Belum Ada Aset Puteh Disita
Senin, 02 Agu 2004 18:14 WIB
Jakarta - Gubernur Nanggroe Aceh Darussalam (NAD) Abdullah Puteh menepis kabar asetnya telah disita Komisi Pemberantas Korupsi (KPK) terkait dugaan korupsi dalam pembelian pesawat MI-2. Menurutnya, sejauh ini, baru dokumen yang disita."Belum ada kecuali dokumen," kata Puteh usai diperiksa KPK, Jl. Medan Merdeka Barat, Jakarta, Senin (2/8/2004). Puteh diperiksa sekitar 9 jam, dari pukul 08.30 WIB hingga 17.30 WIB.Pengacara Puteh, OC Kaligis meminta agar kabar anggota KPK ke Aceh menyita aset kliennya ditanyakan ke KPK. "Tak ada penyitaan aset karena belum terbukti penyalahgunaan dana pembelian MI-2. Tanyakan saja ke KPK," katanya. Hingga kini Puteh telah ditanya 235 pertanyaan.
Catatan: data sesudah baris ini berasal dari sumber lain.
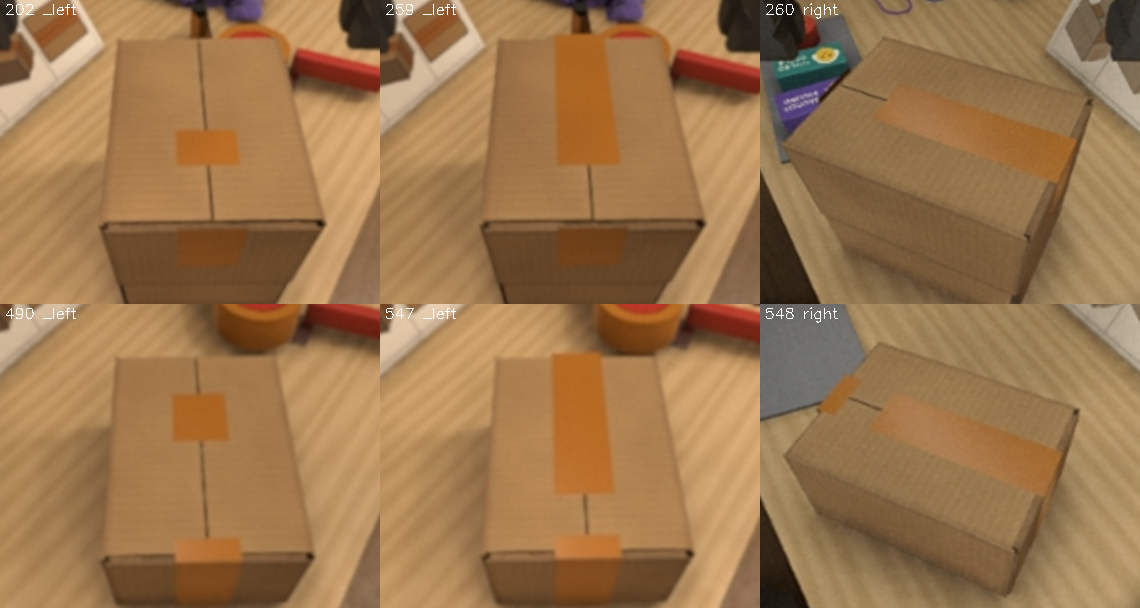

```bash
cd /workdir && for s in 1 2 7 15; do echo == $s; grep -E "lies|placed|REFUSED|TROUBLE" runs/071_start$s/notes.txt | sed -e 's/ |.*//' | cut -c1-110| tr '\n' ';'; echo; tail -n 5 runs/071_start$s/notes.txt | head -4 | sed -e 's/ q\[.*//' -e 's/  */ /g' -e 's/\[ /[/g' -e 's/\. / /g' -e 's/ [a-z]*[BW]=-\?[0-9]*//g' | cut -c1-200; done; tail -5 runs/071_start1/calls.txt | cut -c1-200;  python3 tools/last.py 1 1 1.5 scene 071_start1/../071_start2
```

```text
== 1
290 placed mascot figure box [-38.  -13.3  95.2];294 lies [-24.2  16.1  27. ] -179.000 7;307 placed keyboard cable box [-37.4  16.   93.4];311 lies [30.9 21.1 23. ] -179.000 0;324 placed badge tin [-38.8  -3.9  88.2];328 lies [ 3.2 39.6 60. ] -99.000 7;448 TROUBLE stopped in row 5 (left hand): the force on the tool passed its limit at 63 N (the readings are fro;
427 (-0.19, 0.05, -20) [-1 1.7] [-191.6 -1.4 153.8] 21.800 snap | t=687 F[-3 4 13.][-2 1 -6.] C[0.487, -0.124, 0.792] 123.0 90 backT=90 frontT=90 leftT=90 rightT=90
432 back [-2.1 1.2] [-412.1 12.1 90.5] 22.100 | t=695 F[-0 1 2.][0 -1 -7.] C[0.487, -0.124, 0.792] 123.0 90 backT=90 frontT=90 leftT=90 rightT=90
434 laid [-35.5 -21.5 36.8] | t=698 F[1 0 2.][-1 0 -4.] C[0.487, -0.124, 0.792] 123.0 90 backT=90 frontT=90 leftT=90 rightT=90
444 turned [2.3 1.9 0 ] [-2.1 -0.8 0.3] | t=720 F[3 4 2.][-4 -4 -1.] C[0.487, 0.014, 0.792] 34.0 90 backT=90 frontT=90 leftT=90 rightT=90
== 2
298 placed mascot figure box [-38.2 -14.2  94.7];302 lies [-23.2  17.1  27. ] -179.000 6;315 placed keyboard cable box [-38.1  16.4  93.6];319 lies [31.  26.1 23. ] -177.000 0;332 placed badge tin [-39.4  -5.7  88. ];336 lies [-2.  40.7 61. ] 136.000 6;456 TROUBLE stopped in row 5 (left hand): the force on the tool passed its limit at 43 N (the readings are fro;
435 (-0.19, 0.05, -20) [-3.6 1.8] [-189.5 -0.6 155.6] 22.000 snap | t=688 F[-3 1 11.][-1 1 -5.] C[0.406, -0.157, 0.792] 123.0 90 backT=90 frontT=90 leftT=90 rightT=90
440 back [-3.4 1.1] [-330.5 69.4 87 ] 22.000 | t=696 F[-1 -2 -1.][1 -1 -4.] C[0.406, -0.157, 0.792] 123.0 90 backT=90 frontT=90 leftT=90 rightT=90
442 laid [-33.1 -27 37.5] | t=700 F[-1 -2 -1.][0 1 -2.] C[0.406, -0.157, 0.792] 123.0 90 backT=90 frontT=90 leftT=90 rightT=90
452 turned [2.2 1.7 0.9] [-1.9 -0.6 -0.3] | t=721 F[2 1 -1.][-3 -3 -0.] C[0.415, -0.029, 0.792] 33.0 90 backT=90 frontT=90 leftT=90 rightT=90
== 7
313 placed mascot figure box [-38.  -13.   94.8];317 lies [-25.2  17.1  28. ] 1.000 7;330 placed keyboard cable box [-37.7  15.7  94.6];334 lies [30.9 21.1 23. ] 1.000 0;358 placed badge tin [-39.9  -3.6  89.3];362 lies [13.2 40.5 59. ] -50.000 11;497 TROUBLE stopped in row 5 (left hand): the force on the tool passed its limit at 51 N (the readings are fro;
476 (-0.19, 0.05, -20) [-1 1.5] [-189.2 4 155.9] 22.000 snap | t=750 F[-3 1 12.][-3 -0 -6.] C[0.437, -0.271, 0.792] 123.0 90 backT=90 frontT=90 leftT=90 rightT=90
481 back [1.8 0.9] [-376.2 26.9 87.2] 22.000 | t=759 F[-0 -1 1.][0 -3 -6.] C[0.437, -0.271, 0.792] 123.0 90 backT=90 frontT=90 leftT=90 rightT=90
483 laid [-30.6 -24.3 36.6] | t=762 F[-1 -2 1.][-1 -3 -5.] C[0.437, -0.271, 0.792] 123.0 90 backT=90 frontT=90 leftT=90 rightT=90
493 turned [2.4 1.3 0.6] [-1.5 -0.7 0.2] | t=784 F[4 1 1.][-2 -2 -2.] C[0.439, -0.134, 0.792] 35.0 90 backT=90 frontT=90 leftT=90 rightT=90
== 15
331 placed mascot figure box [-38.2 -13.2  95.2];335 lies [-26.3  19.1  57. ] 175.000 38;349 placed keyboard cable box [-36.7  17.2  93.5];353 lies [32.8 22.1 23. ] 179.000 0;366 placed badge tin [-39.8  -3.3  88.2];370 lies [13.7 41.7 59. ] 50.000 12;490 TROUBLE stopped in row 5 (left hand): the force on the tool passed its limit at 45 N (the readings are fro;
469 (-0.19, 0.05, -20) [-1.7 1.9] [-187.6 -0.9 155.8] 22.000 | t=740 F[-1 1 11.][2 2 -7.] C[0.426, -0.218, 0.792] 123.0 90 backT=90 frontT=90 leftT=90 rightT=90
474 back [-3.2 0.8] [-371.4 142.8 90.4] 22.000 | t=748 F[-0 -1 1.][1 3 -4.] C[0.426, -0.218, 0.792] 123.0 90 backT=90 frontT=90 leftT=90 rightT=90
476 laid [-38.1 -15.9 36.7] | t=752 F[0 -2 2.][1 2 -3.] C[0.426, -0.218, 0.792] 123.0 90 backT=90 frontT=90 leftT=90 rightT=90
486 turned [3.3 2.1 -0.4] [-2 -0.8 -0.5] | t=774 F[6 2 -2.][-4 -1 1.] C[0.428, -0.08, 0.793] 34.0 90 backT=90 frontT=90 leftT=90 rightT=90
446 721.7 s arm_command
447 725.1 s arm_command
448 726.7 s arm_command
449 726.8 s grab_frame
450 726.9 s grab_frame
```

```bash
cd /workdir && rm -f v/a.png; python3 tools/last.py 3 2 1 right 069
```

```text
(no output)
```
Puteh sendiri mengaku diperiksa mengenai pengadaan heli kopter Mi-2 buatan Rusia, pembayaran dan sumber dana dari mana.Pertanyaan-pertanyaan yang dilontarkan tim penyidik hari ini lebih detil dibanding pertanyaan sebelumnya. Puteh masih yakin dirinya tak bersalah. "Ya bersalah atau tidak itu urusan penegak hukum dan pengadilan," katanya singkat saat ditanya mengapa ia terlihat yakin tak bersalah. Pimpinan KPK sendiri dari pagi hingga sore banyak menghindari wartawan. Keterangan pemeriksaan lebih banyak diberikan oleh Puteh dan pengacaranya. Bahkan Wakil Ketua KPK Ery Riana Hardjapamekas yang biasa mmeberi keterangan ternyata telah pulang tanpa diketahui wartawan.